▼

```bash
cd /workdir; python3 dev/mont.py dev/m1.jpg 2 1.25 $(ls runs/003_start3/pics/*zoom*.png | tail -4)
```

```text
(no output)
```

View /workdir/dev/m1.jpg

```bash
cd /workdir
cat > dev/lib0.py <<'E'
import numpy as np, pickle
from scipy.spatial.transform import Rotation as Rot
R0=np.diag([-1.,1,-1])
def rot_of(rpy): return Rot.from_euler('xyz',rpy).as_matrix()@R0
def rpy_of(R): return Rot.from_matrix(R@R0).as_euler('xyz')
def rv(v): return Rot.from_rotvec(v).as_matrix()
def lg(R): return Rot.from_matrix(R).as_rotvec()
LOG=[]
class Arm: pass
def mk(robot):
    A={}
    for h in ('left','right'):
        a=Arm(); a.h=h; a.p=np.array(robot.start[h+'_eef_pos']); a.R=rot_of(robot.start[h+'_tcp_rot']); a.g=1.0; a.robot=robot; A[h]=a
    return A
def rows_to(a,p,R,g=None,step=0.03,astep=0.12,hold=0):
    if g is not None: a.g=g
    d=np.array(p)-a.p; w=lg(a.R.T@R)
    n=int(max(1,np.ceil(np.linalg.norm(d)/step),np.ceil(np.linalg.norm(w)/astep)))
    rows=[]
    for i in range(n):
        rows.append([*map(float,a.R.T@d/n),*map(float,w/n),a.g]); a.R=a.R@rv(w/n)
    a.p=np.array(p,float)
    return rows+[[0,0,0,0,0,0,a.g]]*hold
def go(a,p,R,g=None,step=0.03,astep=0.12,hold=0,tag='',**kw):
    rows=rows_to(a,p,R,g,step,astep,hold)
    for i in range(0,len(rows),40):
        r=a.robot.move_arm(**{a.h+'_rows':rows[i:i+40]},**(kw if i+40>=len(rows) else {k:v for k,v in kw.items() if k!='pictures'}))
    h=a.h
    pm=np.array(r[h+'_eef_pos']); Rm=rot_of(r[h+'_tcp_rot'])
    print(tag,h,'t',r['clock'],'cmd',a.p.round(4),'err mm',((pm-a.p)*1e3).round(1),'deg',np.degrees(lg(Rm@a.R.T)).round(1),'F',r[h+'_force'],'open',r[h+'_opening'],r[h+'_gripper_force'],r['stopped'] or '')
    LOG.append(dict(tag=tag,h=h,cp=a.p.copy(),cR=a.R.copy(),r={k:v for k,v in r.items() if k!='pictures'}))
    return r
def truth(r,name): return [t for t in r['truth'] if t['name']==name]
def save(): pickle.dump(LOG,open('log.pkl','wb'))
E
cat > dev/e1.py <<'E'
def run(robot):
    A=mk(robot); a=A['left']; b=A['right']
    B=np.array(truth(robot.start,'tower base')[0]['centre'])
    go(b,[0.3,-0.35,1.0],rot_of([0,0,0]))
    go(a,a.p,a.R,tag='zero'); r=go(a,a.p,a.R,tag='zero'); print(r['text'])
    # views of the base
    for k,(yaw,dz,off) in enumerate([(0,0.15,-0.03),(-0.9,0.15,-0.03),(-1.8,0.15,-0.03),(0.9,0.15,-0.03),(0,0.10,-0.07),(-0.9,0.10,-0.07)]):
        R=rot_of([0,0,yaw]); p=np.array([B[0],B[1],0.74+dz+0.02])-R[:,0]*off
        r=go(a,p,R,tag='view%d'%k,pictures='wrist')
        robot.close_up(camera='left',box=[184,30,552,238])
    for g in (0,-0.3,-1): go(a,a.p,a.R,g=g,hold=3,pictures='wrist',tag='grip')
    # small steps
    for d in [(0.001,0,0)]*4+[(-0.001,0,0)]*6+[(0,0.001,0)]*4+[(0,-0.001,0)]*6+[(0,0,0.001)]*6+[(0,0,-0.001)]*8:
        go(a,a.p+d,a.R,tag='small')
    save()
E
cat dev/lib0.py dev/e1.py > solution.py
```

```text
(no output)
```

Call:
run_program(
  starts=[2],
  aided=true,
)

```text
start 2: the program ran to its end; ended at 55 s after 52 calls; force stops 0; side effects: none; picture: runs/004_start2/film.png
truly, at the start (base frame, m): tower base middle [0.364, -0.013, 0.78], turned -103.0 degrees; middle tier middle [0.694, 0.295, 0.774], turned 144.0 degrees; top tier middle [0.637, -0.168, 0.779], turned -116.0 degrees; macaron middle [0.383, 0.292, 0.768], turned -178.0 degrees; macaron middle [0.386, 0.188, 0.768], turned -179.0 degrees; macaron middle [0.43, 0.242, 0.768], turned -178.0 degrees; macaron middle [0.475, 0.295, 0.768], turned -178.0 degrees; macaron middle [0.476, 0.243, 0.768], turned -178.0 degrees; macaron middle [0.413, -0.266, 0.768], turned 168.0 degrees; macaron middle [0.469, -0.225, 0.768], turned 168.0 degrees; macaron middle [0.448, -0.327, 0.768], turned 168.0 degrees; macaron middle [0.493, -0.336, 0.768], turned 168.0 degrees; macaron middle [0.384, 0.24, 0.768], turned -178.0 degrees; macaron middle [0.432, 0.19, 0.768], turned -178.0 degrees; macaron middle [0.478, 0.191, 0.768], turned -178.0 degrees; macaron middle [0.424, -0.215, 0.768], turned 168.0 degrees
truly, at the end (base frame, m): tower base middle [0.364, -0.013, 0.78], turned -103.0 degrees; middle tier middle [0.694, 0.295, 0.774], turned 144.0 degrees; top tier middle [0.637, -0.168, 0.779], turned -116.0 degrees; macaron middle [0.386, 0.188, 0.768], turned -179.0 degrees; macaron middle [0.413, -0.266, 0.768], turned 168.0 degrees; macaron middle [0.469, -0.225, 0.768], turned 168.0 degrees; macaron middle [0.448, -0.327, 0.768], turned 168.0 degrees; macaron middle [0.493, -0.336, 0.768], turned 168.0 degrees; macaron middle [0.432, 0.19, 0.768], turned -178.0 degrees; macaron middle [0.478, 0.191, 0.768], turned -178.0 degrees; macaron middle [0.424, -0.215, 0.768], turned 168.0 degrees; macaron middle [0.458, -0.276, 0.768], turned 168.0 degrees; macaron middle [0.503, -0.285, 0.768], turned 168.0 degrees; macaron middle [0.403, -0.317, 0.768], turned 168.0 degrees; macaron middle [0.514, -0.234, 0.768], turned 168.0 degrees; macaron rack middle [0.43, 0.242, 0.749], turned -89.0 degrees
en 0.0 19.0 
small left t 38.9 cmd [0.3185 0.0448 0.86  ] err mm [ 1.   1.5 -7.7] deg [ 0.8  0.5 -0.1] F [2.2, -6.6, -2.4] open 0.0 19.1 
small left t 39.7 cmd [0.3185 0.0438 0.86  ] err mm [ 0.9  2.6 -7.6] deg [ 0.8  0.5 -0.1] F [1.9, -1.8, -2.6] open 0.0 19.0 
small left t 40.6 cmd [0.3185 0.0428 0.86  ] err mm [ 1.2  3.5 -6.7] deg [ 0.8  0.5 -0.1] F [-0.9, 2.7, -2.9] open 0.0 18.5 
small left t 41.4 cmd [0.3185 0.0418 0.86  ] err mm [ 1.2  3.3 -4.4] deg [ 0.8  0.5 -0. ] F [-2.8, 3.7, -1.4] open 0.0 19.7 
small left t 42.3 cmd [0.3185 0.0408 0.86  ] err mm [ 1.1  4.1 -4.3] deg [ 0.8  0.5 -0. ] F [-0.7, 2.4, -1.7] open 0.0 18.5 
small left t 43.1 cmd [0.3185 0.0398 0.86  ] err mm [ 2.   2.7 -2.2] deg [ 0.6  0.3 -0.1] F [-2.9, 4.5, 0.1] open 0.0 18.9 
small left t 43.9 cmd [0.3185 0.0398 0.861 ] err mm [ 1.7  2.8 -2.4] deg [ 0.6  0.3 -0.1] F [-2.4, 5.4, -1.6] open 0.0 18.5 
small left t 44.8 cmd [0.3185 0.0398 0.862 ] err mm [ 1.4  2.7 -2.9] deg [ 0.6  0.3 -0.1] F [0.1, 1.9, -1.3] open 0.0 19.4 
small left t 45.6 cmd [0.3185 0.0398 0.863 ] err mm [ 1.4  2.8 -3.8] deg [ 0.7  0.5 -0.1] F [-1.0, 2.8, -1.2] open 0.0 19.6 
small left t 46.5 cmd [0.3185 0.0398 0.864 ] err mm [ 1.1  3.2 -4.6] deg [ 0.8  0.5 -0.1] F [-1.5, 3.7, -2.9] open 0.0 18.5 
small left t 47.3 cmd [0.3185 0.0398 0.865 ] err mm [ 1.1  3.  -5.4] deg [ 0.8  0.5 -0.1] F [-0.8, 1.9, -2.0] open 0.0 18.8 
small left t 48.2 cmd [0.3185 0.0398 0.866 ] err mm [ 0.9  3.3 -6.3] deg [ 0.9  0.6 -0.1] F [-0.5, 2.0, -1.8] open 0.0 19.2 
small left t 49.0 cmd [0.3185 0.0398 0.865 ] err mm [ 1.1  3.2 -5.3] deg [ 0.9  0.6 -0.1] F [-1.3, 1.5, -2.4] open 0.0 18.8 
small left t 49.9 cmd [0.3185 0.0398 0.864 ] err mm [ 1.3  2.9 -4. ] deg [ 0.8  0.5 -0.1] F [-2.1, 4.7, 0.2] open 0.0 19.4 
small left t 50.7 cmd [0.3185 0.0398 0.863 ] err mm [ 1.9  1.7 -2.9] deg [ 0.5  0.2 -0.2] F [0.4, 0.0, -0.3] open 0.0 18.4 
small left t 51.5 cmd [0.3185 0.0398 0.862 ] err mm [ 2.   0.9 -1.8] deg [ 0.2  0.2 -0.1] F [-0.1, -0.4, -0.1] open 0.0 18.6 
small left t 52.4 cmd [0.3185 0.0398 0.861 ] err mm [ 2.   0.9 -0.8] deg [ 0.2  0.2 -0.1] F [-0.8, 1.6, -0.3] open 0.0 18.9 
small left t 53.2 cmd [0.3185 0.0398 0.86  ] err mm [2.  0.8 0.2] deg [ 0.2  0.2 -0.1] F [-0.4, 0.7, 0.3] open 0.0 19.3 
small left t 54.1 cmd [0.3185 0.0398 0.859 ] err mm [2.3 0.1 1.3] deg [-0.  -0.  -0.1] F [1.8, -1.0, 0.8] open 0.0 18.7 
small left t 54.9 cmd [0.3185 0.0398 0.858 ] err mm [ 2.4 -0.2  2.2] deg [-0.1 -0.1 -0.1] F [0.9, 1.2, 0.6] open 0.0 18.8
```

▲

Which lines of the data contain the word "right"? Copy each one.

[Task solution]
    for h in ('left','right'):
    A=mk(robot); a=A['left']; b=A['right']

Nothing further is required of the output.